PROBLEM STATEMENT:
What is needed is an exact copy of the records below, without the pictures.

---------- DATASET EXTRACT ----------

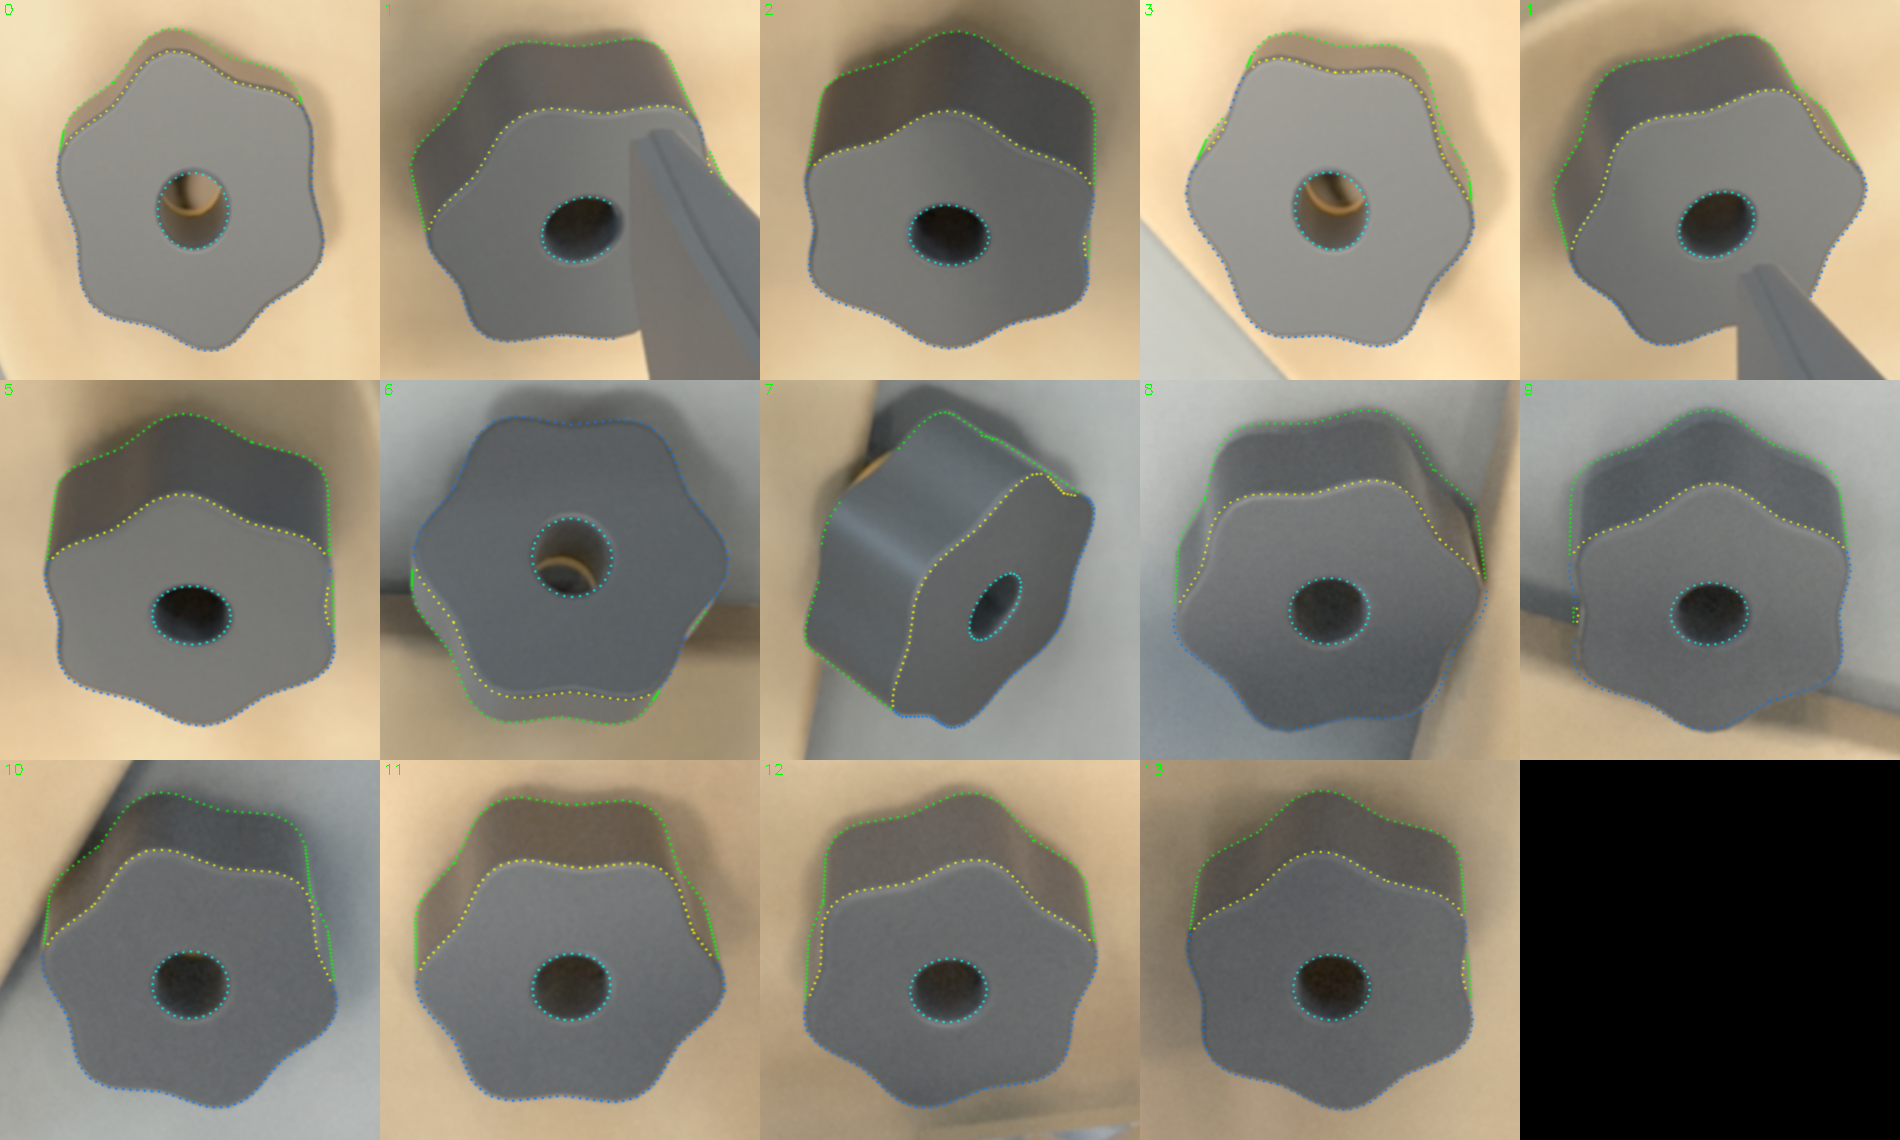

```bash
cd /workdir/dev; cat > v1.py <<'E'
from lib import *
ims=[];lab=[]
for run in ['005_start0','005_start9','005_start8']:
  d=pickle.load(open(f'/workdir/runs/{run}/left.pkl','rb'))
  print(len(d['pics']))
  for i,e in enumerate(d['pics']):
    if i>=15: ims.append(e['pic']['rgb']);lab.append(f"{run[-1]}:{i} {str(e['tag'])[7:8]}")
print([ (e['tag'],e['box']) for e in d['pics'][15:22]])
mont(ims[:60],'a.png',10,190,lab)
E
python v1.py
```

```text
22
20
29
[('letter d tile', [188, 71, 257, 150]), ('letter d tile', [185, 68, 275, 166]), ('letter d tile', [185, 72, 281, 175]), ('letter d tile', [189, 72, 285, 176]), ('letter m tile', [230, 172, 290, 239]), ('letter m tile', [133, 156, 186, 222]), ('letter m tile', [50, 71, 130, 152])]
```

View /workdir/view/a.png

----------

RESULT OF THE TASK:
```bash
cd /workdir/dev; cat > v1.py <<'E'
from lib import *
ims=[];lab=[]
for run in ['005_start0','005_start9','005_start8']:
  d=pickle.load(open(f'/workdir/runs/{run}/left.pkl','rb'))
  print(len(d['pics']))
  for i,e in enumerate(d['pics']):
    if i>=15: ims.append(e['pic']['rgb']);lab.append(f"{run[-1]}:{i} {str(e['tag'])[7:8]}")
print([ (e['tag'],e['box']) for e in d['pics'][15:22]])
mont(ims[:60],'a.png',10,190,lab)
E
python v1.py
```

```text
22
20
29
[('letter d tile', [188, 71, 257, 150]), ('letter d tile', [185, 68, 275, 166]), ('letter d tile', [185, 72, 281, 175]), ('letter d tile', [189, 72, 285, 176]), ('letter m tile', [230, 172, 290, 239]), ('letter m tile', [133, 156, 186, 222]), ('letter m tile', [50, 71, 130, 152])]
```

View /workdir/view/a.png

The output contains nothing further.